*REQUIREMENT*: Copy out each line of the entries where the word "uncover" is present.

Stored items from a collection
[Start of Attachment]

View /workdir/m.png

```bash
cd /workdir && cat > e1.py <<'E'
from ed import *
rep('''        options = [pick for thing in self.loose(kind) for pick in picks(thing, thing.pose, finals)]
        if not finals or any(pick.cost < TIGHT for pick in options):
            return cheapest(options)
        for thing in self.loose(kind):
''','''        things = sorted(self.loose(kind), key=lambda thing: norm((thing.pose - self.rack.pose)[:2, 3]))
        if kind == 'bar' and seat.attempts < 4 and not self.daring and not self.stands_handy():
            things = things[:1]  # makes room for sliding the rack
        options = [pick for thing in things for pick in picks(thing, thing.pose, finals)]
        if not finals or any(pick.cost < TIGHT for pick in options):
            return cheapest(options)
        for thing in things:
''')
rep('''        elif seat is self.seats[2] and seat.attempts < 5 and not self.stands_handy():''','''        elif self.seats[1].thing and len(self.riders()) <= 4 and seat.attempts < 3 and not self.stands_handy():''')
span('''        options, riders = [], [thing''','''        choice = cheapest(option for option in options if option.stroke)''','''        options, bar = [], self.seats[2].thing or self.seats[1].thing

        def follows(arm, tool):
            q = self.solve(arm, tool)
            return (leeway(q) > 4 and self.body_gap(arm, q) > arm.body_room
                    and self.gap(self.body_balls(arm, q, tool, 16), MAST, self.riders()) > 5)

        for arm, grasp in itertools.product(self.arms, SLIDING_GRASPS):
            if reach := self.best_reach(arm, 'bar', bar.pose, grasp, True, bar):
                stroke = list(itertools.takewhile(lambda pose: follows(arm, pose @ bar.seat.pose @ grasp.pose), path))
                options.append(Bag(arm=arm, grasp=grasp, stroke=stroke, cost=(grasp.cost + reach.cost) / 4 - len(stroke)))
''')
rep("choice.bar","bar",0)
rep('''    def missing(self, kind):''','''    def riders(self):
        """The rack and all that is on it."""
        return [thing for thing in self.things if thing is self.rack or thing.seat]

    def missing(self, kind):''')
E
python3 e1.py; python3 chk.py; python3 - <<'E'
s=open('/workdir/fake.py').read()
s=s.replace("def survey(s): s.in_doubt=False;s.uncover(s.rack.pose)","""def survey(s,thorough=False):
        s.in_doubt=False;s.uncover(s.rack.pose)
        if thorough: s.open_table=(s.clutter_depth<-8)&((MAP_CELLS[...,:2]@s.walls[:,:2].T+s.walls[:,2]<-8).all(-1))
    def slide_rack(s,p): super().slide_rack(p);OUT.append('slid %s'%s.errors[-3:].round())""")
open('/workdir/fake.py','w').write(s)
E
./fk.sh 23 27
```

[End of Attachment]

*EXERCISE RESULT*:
s=s.replace("def survey(s): s.in_doubt=False;s.uncover(s.rack.pose)","""def survey(s,thorough=False):
        s.in_doubt=False;s.uncover(s.rack.pose)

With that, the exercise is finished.